The Düden River (Turkish: Düden Su; Ancient Greek: Καταρράκτης - Katarraktes; Latin: Catarrhactes) is a river of southern Anatolia, Turkey, the lower reaches of which traverse Düden Waterfalls, and enters the Mediterranean Sea east of Antalya.
Anciently, it was a major river of Pamphylia. Pomponius Mela describes its ancient names as being so called because it has a great fall or cataract. He places the town of Perga between the Cestrus and the Catarrhactes. The Stadiasmus describes it by the term οἱ Καταρράκται, or "the Falls". Strabo also speaks of this river as falling over a high rock.

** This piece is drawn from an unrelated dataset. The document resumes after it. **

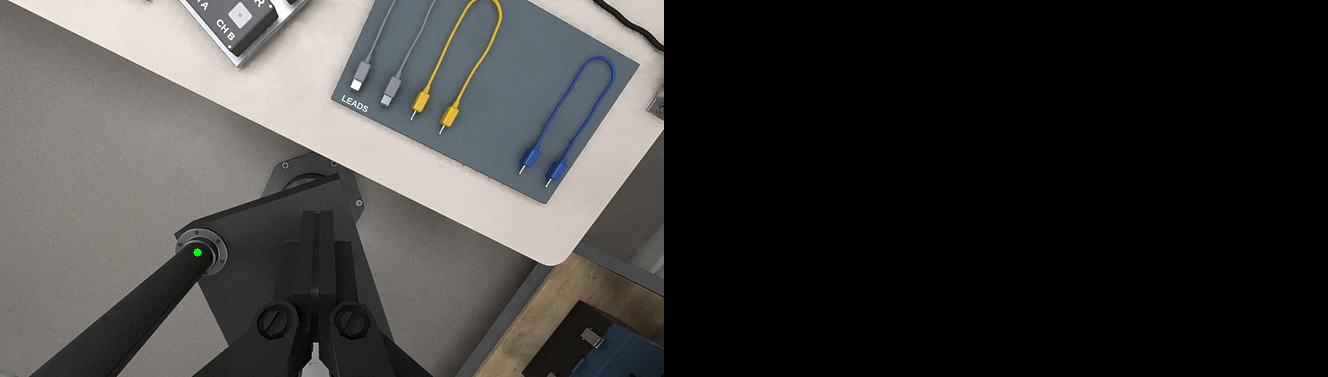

This river, on approaching the coast, divides into several branches, which, falling over the cliffs that border this part of the coast, have formed a calcareous deposit. Through this calcareous crust the water finds its way to the sea, and the river has now no determinate outlet, unless, adds Leake, it be after heavy rains, when, it precipitates itself copiously over the cliffs near the most projecting point of the coast, a little to the west of Laara. According to the Stadiasmus the outlet of the river was at a place called Masura, probably the Magydus of Ptolemy or the Mygdale of the Stadiasmus may be Magydus.
The Düden River runs underground in one part of its course, which appears to be of considerable length.
- Mela, i. 14.
- Leake, Asia Minor, p. 191.
- v. 5.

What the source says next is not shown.